One of the biggest sources of stress for any bride are the RSVPs. I know it seems like such a simple concept, simply let the bride know whether you can or cannot attend by a certain date using the pre-addressed and stamped card, but the bridal boards are filled with stories about people who just don’t get this.
Thankfully, I wasn’t one of those brides. Our RSVP date was Friday, July 16. By the start of that week, we’d heard back from almost everyone except for a few of my friends and some family on Shawn’s father’s side.
Shawn, being the impatient boy that he is, didn’t want to give people until the actual deadline to get back to us so I found myself emailing or Facebooking my friends prior to July 16, asking them what’s up.
I suspected that I hadn’t heard back from some of them because they knew they couldn’t make it and were maybe embarrassed to tell me. I don’t know if I was right about the embarrassed part but I was right about the them-not-coming-part.
I also heard back from one friend who said she was pretty sure she could make it but wouldn’t know until a few days before the wedding because of her work. I told her I would love it if she could come but then proceeded on the assumption that she wasn’t coming (the venue told us it would be easier to add people in them take them out). Turns out my assumption was right as she didn’t end up coming.

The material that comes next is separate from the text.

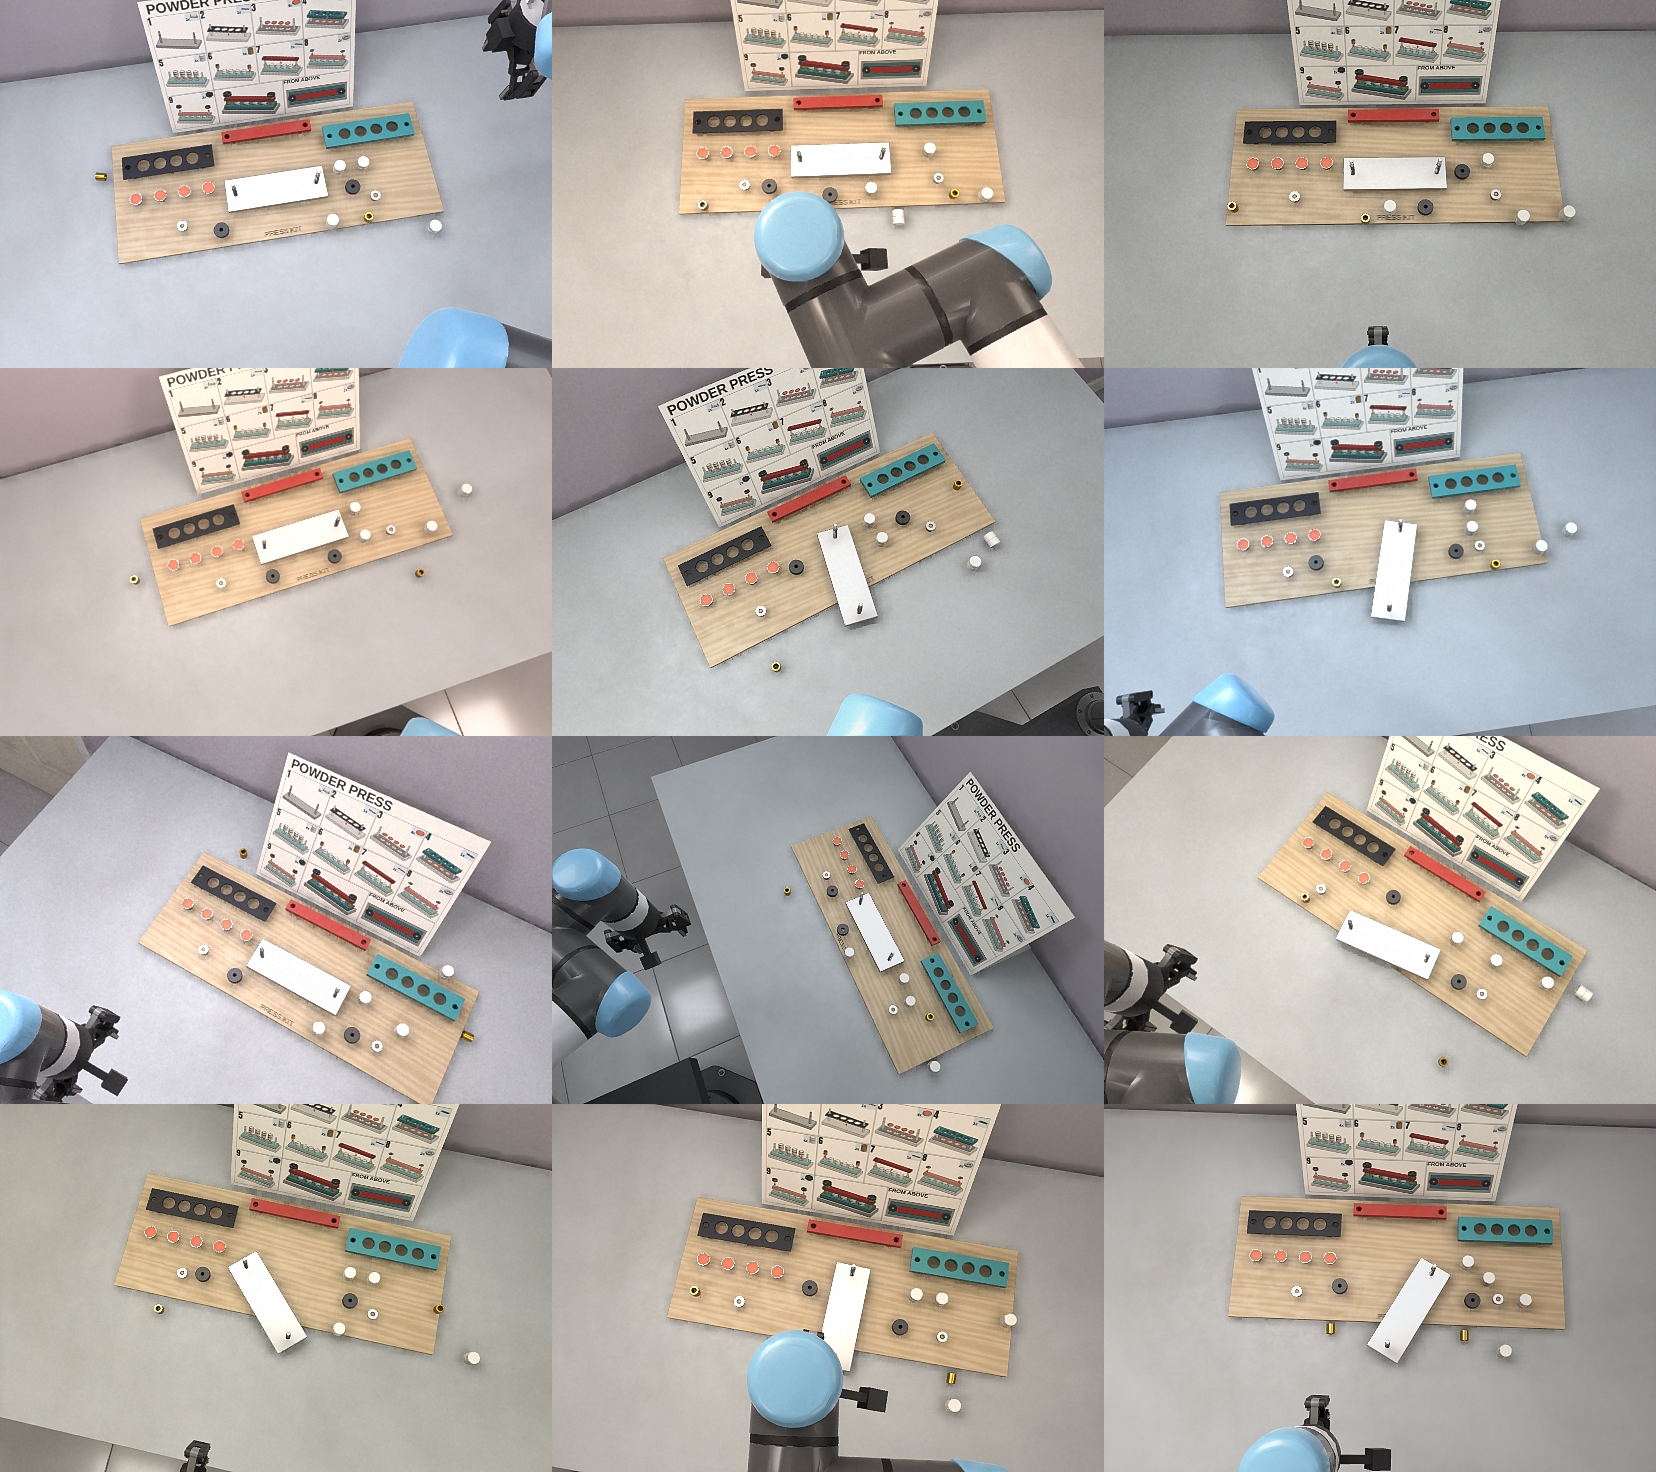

All of Shawn’s slow-to-respond family did attend. I’m not sure what was up with them not getting back to us sooner, after Shawn confirmed their attendance over the phone they did send in the RSVP cards so it’s not like they lost those.
One family did have a very good reason for the delay though; they had just had a new baby and were taking her to her first wedding on July 17. They were only going to come to our wedding if all went well there and thankfully it did.
Overall, I think Shawn was more stressed about the RSVPs than I was, probably because I’d spend time on the bridal boards and realized that compared to some, we were in good shape.
Many people do cut it close with sending in the cards so don’t be surprised if you’re two weeks out from your RSVP date and are still missing lots of cards. Only start making “contact” plans when you hit that one week mark and even then you may want to wait until the actual date has passed before you start getting in touch with people.
Getting the thing actually in the mail seems to be a real challenge for some so make it easier for people by giving them an opportunity to give you their RSVP cards in person. Have a family gathering or a party with friends coming up? Remind people that they can give you their cards then. Or tell co-workers that they can just drop the cards of on your desk.
Another trick is to give people the option of Facebooking or emailing you their respond though if you go this route, still include RSVP cards in your invites. This will make the old people happy and to be honest, I think it’s easier to organize physical cards than emails and Facebook messages.
Glad to hear your RSVPs were relatively stress free. We've had big problems with ours. We're now 2 weeks past the deadline and still have 23 guests (over 20% of the guest list) who haven't returned the cards including 6(!) members of the bridal party and the groom's parents. We've called everyone and know who's coming and who's not, but still need the cards for the meal choices. It's pretty frustrating.